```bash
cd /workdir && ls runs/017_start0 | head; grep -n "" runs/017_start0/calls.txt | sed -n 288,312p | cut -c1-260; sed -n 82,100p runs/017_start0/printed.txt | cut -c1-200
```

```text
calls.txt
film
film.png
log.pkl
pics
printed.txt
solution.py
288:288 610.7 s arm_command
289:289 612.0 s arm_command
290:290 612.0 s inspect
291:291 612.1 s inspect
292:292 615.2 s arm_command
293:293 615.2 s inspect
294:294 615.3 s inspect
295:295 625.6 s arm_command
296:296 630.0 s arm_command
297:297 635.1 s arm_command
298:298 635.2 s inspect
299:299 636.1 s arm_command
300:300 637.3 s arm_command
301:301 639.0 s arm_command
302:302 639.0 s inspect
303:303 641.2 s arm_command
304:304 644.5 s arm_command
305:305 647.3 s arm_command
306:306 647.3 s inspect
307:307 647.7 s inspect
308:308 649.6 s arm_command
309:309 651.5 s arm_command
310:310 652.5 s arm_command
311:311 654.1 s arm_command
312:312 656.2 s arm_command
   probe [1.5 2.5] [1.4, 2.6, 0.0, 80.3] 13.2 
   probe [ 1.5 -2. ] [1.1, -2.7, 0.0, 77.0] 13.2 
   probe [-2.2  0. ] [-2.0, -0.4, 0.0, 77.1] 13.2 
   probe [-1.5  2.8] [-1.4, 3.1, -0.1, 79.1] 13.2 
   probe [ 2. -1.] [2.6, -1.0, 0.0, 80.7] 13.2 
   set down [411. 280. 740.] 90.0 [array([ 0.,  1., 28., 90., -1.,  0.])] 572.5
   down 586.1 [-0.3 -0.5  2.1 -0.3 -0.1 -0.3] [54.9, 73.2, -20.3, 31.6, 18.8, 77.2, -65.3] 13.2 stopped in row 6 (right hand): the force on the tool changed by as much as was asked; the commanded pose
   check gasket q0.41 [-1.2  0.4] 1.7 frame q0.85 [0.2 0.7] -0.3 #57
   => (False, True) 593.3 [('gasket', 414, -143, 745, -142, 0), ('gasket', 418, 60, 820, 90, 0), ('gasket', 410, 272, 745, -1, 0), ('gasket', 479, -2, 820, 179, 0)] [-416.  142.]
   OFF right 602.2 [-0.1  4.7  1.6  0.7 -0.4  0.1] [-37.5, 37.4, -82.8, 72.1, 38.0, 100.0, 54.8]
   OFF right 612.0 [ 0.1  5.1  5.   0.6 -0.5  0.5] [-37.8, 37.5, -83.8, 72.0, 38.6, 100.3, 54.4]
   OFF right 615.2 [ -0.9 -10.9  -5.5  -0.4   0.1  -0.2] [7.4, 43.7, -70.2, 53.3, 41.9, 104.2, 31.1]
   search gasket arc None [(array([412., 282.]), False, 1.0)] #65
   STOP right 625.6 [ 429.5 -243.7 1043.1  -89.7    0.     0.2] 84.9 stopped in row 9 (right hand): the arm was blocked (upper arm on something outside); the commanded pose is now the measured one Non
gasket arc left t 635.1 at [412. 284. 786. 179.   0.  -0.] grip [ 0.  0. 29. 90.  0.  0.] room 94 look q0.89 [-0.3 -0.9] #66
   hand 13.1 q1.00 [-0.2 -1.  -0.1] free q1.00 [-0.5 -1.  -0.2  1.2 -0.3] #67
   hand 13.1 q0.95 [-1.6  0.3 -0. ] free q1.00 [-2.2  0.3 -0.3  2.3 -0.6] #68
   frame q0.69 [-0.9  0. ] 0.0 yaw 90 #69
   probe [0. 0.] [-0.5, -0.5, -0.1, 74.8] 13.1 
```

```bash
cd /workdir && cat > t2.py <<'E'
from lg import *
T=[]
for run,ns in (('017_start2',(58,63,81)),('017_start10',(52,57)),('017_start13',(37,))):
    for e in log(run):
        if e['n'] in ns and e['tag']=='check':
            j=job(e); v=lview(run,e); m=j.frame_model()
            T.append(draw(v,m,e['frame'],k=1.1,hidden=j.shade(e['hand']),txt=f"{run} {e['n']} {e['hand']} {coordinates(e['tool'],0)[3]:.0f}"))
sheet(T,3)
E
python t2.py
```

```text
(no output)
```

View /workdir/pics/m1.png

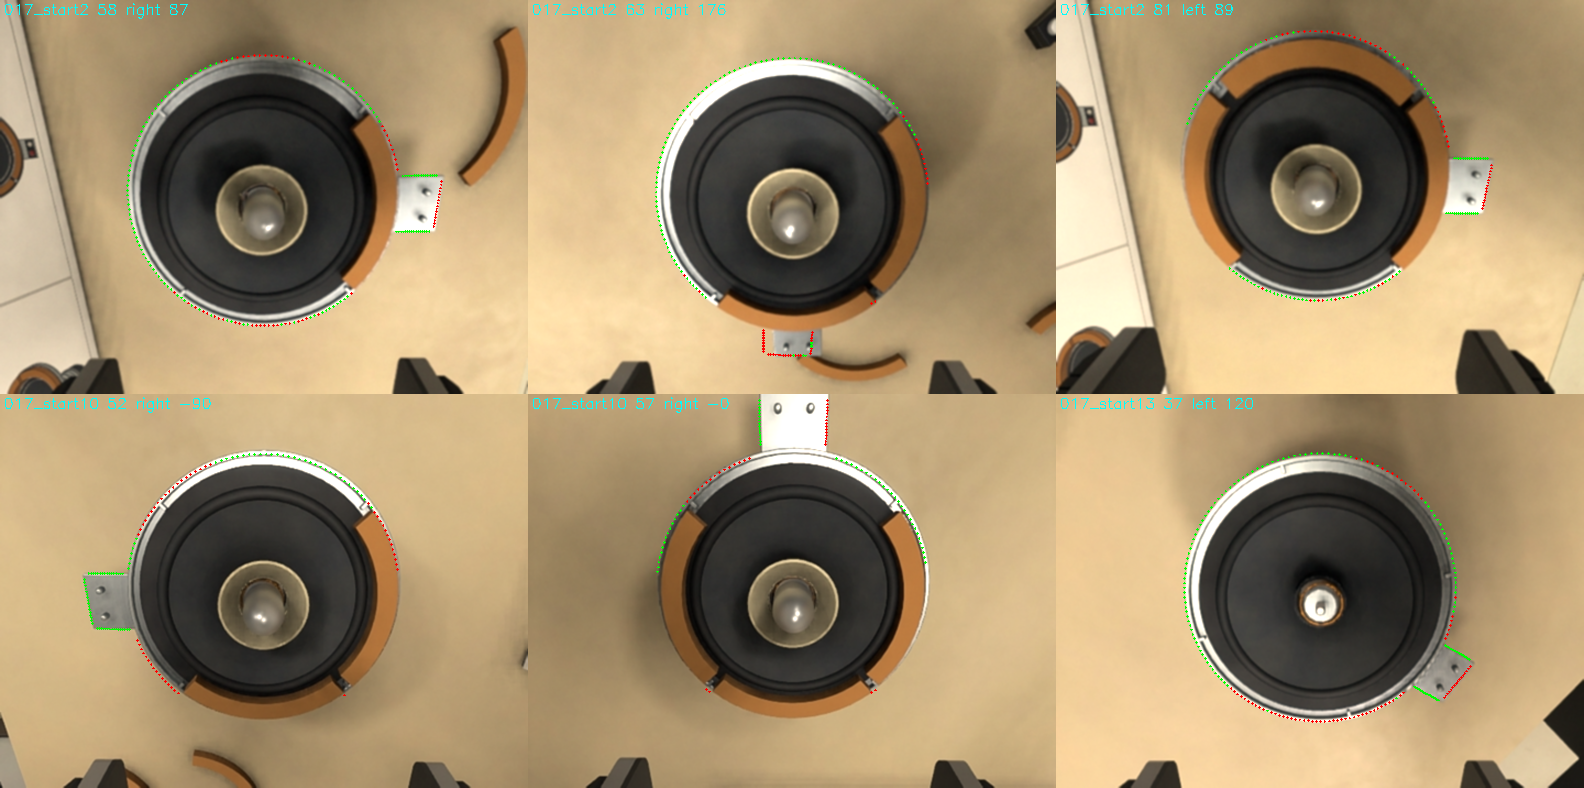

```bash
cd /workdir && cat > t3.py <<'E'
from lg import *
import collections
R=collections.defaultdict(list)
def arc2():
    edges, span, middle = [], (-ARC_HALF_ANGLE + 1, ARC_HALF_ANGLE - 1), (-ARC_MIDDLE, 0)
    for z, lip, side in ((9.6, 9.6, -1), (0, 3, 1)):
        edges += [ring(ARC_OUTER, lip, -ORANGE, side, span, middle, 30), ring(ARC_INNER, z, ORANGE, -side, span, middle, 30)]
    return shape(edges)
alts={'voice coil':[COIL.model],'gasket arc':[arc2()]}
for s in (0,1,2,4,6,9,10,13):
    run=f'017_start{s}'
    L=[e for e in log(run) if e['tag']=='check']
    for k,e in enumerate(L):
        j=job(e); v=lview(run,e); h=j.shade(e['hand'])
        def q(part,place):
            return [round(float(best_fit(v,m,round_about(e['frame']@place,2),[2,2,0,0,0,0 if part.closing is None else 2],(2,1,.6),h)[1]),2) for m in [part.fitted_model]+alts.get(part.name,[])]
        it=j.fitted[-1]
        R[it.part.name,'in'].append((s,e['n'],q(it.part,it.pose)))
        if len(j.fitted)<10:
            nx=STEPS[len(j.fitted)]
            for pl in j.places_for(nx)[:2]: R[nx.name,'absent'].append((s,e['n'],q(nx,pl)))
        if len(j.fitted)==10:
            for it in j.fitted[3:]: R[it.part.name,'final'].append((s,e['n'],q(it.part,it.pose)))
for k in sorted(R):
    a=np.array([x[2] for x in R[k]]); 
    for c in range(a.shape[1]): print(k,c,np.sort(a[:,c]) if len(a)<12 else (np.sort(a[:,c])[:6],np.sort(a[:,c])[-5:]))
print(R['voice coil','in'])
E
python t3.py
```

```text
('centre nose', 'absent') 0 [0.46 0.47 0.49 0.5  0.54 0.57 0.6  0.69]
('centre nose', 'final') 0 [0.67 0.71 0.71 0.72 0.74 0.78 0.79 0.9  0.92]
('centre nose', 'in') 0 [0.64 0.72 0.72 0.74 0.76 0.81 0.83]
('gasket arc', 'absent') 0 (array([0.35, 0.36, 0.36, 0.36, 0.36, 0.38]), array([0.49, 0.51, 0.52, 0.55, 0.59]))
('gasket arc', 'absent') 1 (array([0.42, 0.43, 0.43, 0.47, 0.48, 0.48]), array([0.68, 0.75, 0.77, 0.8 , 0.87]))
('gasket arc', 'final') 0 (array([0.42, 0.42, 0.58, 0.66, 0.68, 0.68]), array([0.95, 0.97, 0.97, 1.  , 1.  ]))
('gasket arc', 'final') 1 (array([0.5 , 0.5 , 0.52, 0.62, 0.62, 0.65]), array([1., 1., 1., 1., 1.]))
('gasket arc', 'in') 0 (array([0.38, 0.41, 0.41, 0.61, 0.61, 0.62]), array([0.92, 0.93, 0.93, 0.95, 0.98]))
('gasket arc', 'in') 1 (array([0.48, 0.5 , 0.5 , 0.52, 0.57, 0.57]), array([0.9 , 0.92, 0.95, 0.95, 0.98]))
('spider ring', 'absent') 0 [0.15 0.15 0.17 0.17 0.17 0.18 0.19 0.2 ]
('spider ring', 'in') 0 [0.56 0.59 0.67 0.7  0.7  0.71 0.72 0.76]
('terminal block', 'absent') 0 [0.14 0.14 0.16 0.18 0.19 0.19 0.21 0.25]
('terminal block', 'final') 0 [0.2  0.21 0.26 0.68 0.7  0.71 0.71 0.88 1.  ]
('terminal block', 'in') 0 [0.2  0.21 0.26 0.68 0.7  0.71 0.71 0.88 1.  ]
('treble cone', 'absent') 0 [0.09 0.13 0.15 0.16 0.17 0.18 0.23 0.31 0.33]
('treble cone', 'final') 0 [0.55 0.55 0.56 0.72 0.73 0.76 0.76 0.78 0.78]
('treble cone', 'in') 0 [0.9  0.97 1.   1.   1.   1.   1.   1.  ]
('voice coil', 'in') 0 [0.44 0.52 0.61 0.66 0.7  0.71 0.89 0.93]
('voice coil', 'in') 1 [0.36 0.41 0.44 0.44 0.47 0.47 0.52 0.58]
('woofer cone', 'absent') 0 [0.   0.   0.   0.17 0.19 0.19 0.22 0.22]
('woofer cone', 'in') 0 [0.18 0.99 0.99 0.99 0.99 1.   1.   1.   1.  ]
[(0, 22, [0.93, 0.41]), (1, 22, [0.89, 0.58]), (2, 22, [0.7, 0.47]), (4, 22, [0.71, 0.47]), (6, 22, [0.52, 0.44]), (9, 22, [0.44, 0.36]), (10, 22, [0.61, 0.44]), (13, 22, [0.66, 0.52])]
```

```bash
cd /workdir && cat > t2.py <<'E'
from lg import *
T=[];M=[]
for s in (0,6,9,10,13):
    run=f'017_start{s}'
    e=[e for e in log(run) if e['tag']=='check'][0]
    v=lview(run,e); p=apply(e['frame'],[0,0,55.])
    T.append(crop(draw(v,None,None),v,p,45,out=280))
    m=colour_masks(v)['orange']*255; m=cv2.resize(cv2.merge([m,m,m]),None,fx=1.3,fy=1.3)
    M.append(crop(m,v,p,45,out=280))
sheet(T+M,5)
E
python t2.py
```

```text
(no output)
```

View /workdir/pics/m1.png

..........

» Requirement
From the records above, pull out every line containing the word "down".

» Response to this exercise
   set down [411. 280. 740.] 90.0 [array([ 0.,  1., 28., 90., -1.,  0.])] 572.5
   down 586.1 [-0.3 -0.5  2.1 -0.3 -0.1 -0.3] [54.9, 73.2, -20.3, 31.6, 18.8, 77.2, -65.3] 13.2 stopped in row 6 (right hand): the force on the tool changed by as much as was asked; the commanded pose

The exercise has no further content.